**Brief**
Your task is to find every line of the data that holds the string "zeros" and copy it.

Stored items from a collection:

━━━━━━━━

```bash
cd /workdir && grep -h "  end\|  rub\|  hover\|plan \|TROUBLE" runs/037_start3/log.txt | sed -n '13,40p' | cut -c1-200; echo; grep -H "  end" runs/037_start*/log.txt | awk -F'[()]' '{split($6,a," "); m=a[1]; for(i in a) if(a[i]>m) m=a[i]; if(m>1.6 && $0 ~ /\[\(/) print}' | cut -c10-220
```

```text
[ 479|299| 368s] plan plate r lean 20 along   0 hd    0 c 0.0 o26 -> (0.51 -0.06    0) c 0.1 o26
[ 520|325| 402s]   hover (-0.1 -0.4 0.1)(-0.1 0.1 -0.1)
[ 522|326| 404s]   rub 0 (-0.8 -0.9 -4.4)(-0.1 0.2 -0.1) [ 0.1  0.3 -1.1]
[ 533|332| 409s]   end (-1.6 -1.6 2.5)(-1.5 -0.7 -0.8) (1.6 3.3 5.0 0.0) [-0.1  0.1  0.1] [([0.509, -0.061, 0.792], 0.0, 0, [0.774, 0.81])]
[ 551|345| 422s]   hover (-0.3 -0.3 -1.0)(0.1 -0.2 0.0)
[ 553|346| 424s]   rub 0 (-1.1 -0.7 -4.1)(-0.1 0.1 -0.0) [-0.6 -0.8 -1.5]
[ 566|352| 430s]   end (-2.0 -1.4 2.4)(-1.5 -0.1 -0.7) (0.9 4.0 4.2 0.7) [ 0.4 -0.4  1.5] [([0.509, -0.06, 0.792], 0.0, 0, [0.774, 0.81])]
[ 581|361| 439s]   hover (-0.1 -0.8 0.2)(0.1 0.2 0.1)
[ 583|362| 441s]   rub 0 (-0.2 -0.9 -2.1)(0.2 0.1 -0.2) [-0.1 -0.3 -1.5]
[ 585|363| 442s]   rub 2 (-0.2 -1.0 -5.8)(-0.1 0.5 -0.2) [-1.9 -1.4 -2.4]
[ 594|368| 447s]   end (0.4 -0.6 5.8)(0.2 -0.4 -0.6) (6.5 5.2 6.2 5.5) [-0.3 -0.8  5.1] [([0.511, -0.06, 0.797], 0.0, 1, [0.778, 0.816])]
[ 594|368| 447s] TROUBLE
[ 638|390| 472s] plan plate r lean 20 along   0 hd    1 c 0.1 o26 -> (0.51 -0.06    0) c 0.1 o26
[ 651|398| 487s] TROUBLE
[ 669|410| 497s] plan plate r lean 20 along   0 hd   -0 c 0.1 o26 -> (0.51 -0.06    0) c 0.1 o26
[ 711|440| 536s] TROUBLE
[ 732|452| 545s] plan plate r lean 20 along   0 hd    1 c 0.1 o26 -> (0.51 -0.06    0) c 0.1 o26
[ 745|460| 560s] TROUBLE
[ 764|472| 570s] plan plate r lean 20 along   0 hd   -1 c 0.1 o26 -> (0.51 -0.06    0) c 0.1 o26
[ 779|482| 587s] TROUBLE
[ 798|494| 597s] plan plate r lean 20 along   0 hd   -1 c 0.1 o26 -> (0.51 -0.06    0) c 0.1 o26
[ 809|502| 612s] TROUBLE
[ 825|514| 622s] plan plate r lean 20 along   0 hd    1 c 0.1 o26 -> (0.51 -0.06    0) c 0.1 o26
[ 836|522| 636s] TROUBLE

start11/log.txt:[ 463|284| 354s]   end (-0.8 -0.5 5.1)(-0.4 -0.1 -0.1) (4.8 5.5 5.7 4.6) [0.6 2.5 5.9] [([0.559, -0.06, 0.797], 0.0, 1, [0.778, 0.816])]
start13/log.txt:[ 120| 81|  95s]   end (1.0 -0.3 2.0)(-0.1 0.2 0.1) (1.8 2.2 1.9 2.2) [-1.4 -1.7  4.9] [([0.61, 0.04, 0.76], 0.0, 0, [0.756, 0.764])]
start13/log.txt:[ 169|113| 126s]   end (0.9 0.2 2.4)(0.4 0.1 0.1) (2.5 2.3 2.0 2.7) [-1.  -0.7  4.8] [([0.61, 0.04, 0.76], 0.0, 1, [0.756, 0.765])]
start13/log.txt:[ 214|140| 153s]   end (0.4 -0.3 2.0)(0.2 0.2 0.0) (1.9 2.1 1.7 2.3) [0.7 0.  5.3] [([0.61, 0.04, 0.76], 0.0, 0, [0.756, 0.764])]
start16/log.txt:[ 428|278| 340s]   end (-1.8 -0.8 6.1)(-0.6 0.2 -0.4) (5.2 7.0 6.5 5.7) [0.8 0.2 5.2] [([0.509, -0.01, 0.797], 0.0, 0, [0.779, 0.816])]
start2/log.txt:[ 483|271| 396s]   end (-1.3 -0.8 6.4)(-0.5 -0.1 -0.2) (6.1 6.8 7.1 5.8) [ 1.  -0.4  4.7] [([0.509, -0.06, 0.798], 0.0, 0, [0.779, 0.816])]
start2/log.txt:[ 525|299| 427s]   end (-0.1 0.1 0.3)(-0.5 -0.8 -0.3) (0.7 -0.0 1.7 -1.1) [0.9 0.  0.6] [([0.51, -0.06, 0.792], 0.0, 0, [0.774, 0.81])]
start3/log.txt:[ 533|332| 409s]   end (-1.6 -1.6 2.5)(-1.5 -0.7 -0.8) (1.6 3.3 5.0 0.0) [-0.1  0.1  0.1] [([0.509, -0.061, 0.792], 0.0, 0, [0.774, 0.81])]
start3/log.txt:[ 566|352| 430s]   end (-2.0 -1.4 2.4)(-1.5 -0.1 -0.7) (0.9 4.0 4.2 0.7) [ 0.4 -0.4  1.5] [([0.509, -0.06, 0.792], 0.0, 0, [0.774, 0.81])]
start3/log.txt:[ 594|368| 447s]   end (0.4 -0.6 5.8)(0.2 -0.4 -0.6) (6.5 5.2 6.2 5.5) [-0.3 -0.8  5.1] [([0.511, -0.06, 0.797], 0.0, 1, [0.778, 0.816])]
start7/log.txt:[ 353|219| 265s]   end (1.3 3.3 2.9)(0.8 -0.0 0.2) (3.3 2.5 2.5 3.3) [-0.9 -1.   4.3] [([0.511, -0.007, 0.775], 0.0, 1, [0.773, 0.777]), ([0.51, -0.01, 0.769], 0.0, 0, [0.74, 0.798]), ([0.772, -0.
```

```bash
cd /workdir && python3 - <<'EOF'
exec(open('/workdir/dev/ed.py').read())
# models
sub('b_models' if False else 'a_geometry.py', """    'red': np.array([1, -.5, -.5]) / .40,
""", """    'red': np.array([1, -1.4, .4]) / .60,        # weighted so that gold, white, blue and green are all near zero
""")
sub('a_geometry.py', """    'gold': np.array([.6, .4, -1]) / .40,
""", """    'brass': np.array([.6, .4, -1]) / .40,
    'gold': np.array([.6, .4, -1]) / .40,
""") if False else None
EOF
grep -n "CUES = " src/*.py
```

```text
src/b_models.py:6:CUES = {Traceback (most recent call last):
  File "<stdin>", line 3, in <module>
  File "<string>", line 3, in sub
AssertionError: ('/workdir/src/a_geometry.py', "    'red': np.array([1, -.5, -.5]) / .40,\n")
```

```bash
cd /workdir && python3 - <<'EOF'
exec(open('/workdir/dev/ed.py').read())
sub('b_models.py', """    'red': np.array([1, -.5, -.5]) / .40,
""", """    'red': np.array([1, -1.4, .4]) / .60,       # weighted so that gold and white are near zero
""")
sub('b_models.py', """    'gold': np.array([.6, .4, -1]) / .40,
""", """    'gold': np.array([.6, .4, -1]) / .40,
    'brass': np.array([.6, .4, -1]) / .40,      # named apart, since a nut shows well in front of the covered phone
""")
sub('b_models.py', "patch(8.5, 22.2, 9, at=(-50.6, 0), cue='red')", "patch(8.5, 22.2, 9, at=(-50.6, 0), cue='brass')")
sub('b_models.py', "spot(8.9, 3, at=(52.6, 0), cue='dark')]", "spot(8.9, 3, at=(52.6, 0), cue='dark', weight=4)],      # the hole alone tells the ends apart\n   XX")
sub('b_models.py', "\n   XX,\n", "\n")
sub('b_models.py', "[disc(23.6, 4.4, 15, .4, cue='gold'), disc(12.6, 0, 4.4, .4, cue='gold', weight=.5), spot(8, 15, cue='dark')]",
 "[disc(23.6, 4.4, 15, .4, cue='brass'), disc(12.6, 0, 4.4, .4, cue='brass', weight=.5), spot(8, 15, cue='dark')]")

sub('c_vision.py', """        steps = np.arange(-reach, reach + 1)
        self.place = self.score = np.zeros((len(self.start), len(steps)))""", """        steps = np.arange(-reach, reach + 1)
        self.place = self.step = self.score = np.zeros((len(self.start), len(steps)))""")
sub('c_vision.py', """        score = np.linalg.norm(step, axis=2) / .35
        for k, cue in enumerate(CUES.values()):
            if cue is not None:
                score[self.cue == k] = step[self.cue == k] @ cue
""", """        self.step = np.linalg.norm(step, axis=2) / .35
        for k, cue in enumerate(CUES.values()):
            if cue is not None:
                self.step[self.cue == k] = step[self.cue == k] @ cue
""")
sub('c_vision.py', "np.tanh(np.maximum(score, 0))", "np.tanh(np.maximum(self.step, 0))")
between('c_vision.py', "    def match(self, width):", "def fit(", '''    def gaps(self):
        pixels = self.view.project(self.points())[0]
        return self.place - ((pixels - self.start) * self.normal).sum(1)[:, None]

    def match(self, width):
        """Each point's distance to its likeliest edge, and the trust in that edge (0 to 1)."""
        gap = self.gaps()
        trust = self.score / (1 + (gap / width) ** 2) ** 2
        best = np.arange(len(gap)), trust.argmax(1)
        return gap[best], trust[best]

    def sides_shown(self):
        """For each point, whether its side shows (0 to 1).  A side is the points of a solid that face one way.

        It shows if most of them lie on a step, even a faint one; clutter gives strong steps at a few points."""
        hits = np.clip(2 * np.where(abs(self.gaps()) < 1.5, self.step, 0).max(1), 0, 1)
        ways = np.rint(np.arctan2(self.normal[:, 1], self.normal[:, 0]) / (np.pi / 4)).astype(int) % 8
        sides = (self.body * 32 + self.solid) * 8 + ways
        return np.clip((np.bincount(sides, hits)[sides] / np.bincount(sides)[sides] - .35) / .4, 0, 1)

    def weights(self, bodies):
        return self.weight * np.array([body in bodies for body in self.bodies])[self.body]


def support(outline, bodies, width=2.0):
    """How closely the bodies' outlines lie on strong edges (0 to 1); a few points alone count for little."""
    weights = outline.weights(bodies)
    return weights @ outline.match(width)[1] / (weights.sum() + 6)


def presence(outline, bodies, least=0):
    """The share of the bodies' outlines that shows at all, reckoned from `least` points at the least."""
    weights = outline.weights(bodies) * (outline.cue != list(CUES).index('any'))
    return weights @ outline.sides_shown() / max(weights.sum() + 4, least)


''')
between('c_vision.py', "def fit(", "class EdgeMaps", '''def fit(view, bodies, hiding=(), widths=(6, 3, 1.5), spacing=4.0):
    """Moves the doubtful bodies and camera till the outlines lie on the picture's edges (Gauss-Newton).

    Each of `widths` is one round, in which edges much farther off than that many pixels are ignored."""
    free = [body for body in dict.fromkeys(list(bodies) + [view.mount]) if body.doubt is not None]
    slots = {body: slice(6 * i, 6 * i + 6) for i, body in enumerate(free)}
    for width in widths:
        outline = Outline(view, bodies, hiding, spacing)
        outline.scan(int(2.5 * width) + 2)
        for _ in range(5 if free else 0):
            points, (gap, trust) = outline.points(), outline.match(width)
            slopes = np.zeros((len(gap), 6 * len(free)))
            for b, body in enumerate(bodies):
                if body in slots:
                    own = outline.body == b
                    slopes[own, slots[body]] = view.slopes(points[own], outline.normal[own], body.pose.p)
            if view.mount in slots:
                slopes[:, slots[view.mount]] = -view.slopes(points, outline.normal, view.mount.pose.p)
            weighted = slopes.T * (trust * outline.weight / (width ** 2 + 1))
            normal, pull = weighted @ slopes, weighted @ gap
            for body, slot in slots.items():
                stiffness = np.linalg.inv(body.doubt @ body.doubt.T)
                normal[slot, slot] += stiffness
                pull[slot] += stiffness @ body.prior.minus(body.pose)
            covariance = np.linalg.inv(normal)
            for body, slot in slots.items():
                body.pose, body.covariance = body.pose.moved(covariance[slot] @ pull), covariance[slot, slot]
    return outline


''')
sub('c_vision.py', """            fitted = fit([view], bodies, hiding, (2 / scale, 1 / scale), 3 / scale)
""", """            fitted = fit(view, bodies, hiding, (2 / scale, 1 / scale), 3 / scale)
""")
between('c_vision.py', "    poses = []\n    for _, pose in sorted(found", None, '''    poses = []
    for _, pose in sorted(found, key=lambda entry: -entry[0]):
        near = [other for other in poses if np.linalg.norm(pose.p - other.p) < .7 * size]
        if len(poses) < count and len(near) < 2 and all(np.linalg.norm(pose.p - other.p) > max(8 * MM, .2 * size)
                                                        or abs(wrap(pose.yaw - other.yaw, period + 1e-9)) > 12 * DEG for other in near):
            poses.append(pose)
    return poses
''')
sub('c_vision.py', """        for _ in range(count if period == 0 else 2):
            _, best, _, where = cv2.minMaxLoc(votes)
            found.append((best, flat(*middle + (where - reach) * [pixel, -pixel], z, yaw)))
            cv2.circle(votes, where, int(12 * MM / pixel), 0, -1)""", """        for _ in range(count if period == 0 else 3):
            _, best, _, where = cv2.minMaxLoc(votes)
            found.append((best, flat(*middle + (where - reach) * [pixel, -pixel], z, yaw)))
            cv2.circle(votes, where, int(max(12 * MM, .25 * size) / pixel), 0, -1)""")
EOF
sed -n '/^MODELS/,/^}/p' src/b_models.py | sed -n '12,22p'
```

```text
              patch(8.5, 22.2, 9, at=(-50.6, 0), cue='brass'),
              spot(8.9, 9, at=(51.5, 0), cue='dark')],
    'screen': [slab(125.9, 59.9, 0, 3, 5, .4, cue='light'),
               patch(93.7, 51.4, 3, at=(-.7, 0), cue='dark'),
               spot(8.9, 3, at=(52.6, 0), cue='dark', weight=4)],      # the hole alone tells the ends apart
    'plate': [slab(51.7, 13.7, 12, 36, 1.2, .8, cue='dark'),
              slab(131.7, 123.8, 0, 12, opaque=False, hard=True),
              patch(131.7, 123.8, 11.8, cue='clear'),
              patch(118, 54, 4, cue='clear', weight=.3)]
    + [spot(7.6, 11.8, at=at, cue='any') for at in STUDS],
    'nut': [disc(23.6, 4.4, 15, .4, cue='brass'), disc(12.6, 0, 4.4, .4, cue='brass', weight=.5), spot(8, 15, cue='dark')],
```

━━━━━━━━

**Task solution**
        self.place = self.score = np.zeros((len(self.start), len(steps)))""", """        steps = np.arange(-reach, reach + 1)
        self.place = self.step = self.score = np.zeros((len(self.start), len(steps)))""")
            slopes = np.zeros((len(gap), 6 * len(free)))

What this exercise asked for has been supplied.